Anforderungen an das Entstehen einer Einigungsgebühr

 

Leitsatz (amtlich)

Eine Einigungsgebühr entsteht auch dann, wenn das Nachgeben ganz geringfügig ist. Ein Verzicht auf zuvor geforderte Zinsen und Ansprüche aus einer Schlussrechnung, die den eingeklagten Anspruch nur unbedeutend übersteigen, reicht aus. Dass die Einigung der Parteien nicht gerichtlich protokolliert wurde (§ 278 Abs. 6 ZPO), ist für Entstehung und Erstattung der Einigungsgebühr unerheblich.

 

Normenkette

RVG-VV Nr. 1000; ZPO § 278 Abs. 6; GKG § 45 Abs. 4

 

Verfahrensgang

LG Mainz (Beschluss vom 17.10.2011; Aktenzeichen 4 O 343/10)

 

Tenor

1. Die sofortige Beschwerde der Beklagten vom 11.11.2011 gegen den Kostenfestsetzungsbeschluss des LG Mainz vom 17.10.2011, zugestellt am 2.11.2011, in der Form der Nichtabhilfeentscheidung vom 12.3.2012 wird zurückgewiesen.
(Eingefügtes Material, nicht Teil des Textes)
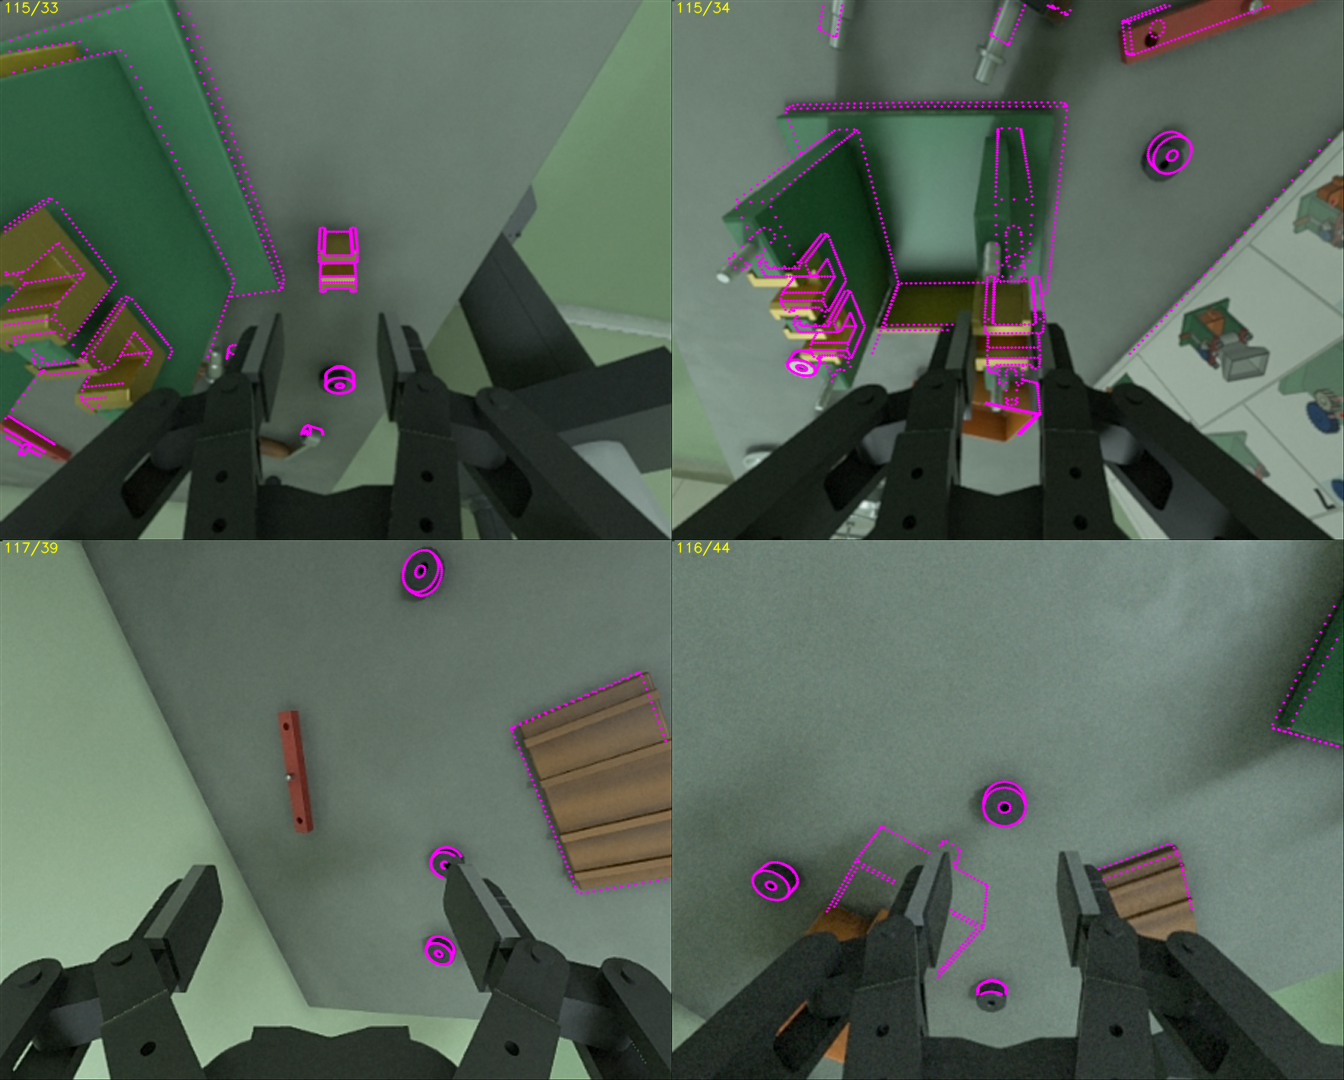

2. Die Beklagte trägt die Kosten des Beschwerdeverfahrens.

3. Der Wert des Beschwerdeverfahrens wird auf 686 EUR festgesetzt.

 

Gründe

Die Rechtspflegerin hat die Einigungsgebühr (Nr. 1003 RVG - VV) zu Recht berücksichtigt. Auf die zutreffenden Gründe der Nichtabhilfeentscheidung wie der Beschwerdeerwiderung kann zur Vermeidung von Wiederholungen verwiesen werden.

Nach Abs. 1 der Anmerkung zu Nr. 1000 RVG - VV entsteht die Einigungsgebühr für die Mitwirkung beim Abschluss eines Vertrages, durch den der Streit oder die Ungewissheit der Parteien über ein Rechtsverhältnis beseitigt wird. Sie entsteht nicht, wenn der Vertrag sich ausschließlich auf ein Anerkenntnis oder einen Verzicht beschränkt. An einen Vertrag im Sinne der Kostenvorschrift sind keine hohen Anforderungen zu stellen. Eine solche Vereinbarung kann auch formlos durch schlüssiges Verhalten getroffen werden. Der Senat hat deshalb bereits entschieden, dass auch im Rahmen von Klagerücknahme und Zustimmung zu dieser grundsätzlich eine Einigungsgebühr anfallen kann (OLG Koblenz v. 2.8.2006 - 14 W 459/06, OLGR 2007, 35). Fälle, bei denen eine Einigungsgebühr anfällt, sind etwa die, dass vereinbart wird, dass der Beklagte die Forderung bezahlt, die Kosten übernimmt und der Kläger im Gegenzug die Klage zurücknimmt (vgl. Enders, JurBüro 2005, 410). Erforderlich ist aber eine Einigung, die ein Mindestmaß gegenseitigen Nachgebens enthält (vgl. Enders, JurBüro 2005, 410; Schneider, MDR 2004, 423). Dies ist vorliegend ohne jeden Zweifel in der Vereinbarung zwischen den Parteien in der mündlichen Verhandlung vom 9.5.2011 (Bl. 156/157 GA) zu sehen. Dort hat die Klägerin sowohl auf die Zinsen aus dem Versäumnisurteil vom 29.11.2010 als auch auf die weiter gehende Forderung aus der Schluss- rechnung vom 25.6.2010 verzichtet. Zugleich hat die Beklagte den Einspruch gegen das Versäumnisurteil zurückgenommen. Hierin liegt ein gegenseitiges Nachgeben.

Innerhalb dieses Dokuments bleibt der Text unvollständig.